Bob Gilbreath, author of "The Next Evolution of Marketing," had his eyes opened to the drawbacks of the nonworking ratio when he was chief marketing strategist at WPP's Possible Worldwide. He was told by the manager of a billion-dollar Procter & Gamble Co. brand that it couldn't pay the agency to work on its Facebook page because that would throw off its nonworking-media ratio.
The former P&G brand manager, who left Possible last year and is now executive in residence at CincyTech USA, a public-private seed-capital investment firm, said such thinking has held back investment in digital, mobile and social media.
Mr. Gilbreath pointed to estimates by Exane BNP Paribas that the 12% nonworking ratio common with traditional media needs to be more in the 15% to 20% range for search and 55% to 60% range for mobile and social media.
P&G Global Brand-Building Officer Marc Pritchard said the company no longer uses the term nonworking. "We obviously look at all of our costs," he said. "But the reality is that production is something that creates value, and creativity is another source of value creation."
Ratios of production or content development to paid media probably will vary over time and by brand, Mr. Pritchard said. "There's probably not a blanket answer, because what's interesting is that we're seeing a broader range of content providers," including the growing importance of consumer-generated content.
Jordan Bitterman, senior VP-social-media platforms at Digitas, predicts that the growing importance of earned and owned media will shift the nonworking ratio -- which might better be termed "content development" -- to 50% or more of marketing spending.

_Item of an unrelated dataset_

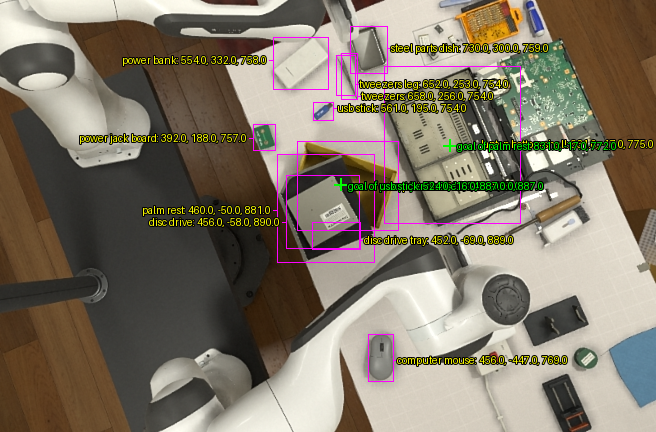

"If the goal is to get people to participate in the brand, you're going to have to invest," he said.
One thing that could turn the nonworking vs. working notion on its head, Mr. Bitterman said, is a recent series of statistical analyses by a Publicis sibling agency whose name and process he's not at liberty to divulge. That research has shown consistently on a case-by -case basis and in the aggregate that among paid, owned and earned media, earned media consistently drives the most purchase, followed by owned, then by paid, he said.
In other words, the media with the highest so-called nonworking budget ratios actually tend to work better.
"That doesn't mean earned and owned can work without the paid," Mr. Bitterman said. "Paid is still extremely important in the mix. It's just not the only thing in the mix any longer. ... Working media no longer works as hard on its own anymore."